Te lo ricordi ‘sto posto Marì? Quante volte ho aspettato il treno per raggiungerti con la scusa del caffè, per vedere i tuoi occhi blu, per arrivare al mare.

Oggi sono esattamente dieci anni da quando te ne sei andata. Per un attimo me ne ero quasi dimenticato, la demenza senile degli anni inizia a farsi sentire.
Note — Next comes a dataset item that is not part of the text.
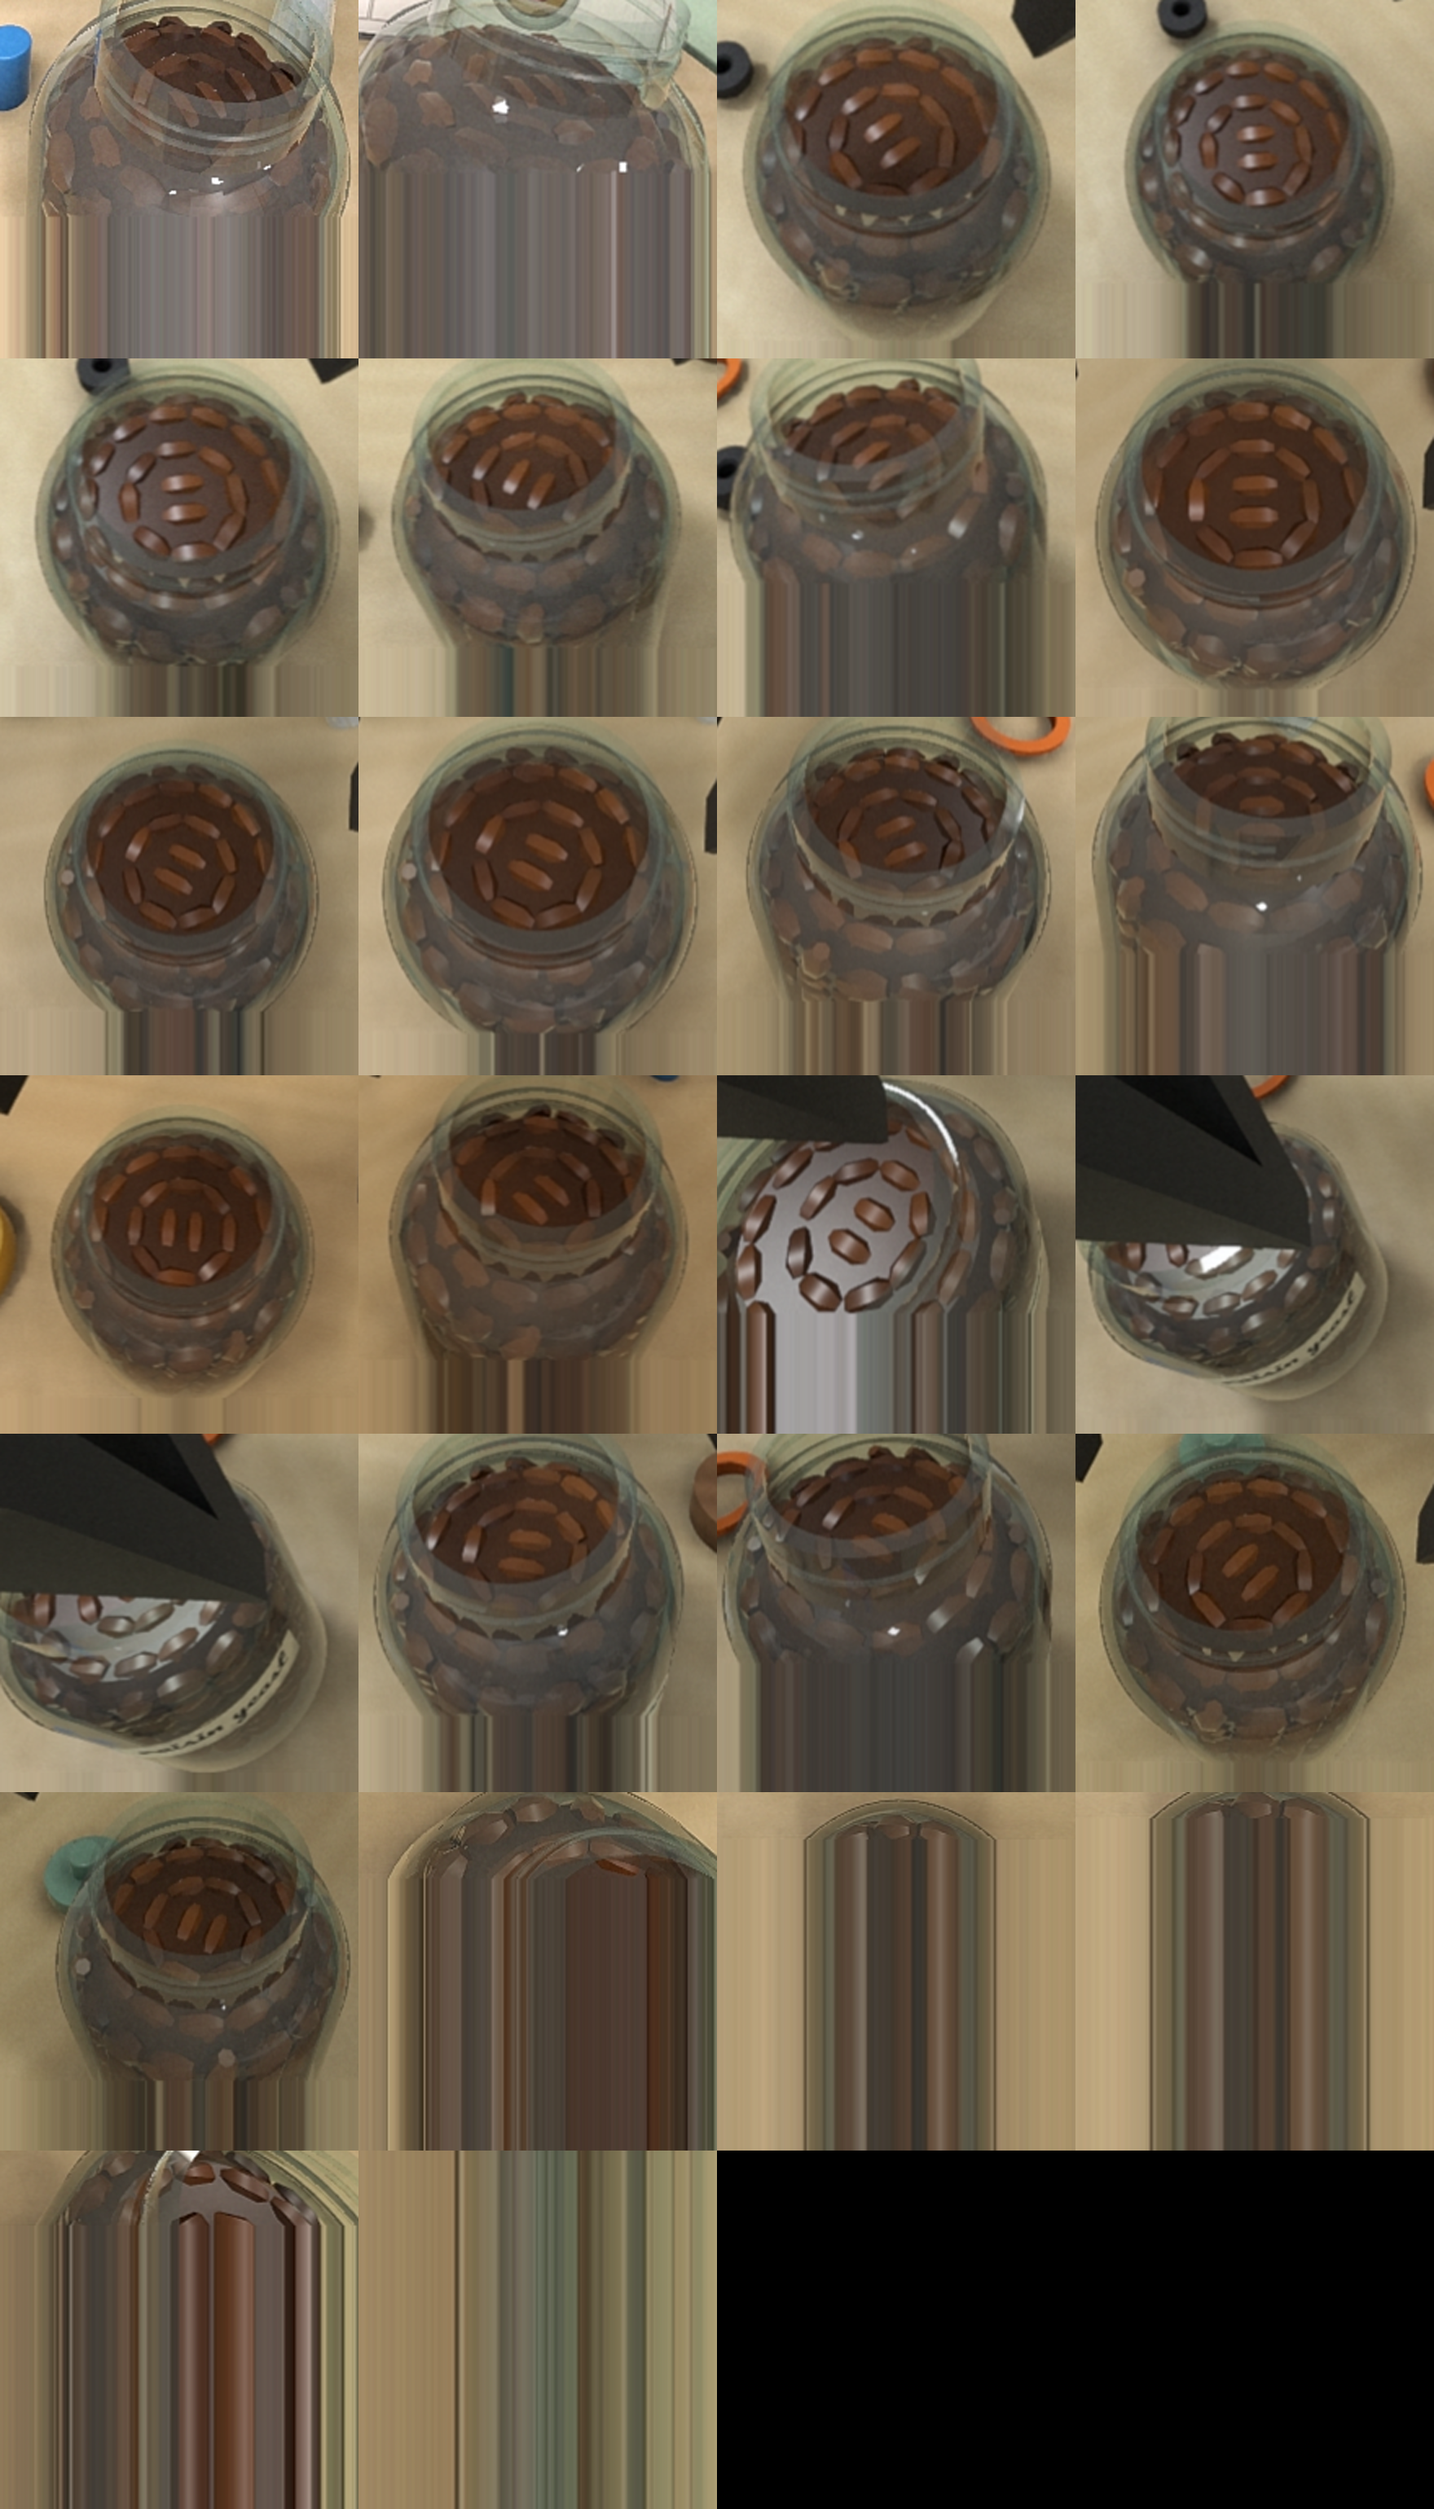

Però quando mi sono svegliato all’alba e mi sono affacciato sul nostro giardino come tutte le mattine da dieci anni a questa parte, qualcosa di strano l’ho notato.

C’era troppa rugiada sui tuoi fiori Marì, secondo me manchi pure a loro. Stamattina il caffè non l’ho bruciato. Strano, eh? Non l’ho mai saputo fare ma non so perché. Ci deve essere qualcosa che sbaglio nel procedimento, come dicevi tu, ma ancora adesso non capisco cosa. Lo seguo passo per passo come mi hai spiegato mille volte, ma mai che mi fosse uscito buono come il tuo.

Oggi è la prima volta che mi esce buono o comunque non bruciato e preso con questa bella aria fresca, nel nostro giardino, è pure meglio. Lo sai Marì, oggi mentre lavavo la tazza, mi è venuta in mente di quella sera di festa a Sorrento, quando ci siamo conosciuti.

Chissà se tu te la ricordi, ma secondo me sì. Sei sempre stata più brava di me in queste cose. Mi ricordo di quando Salvatore mi tirò a ballare. E chi aveva mai ballato prima. Io ho sempre zappato la terra, non avevo tempo di ballare. E, oltretutto, non lo sapevo neppure fare. Tutte quelle tarantelle, quei cerchi di persone, il vino. Era tutto bello, metteva allegria, ma io ero troppo goffo. Poi arrivasti tu insieme a Concetta.

Concetta la conoscevo da anni ormai, la verdura fresca la veniva a prendere da me tutte le mattine, ma a te non t’avevo mai visto. Occhi blu. Questa è la prima cosa che ho pensato quando ti ho vista Marì. Blu. Avevi due occhi che erano più belli del mare di Sorrento la domenica mattina. Me li porto ancora addosso quegli occhi e quando m’hai guardato mi sono scordato di tutto il resto. Forse è per questo che stamattina, per un attimo, mi sono dimenticato di che giorno era.

Perché secondo me mi stavi guardando. Per anni è sempre stato così, quando mi guardavi dimenticavo sempre qualcosa. Dimenticavo il mondo. Quella sera, dopo essermi presentato, non mi avvicinai più a te. Anzi, ti evitavo con cura. Avevo troppa vergogna.

Tu, con quegli occhi blu e il vestito bianco, troppo bella e troppo pulita per un lavoratore come me dalle mani sporche e dal cuore pure. Però la verità è che quando mi hai guardato Marì, io non ho capito più nulla. Mi sono pure scordato di essere sporco: mi hai fatto sentire pulito. E secondo me là mi sono innamorato, ne sono certo e sai perché?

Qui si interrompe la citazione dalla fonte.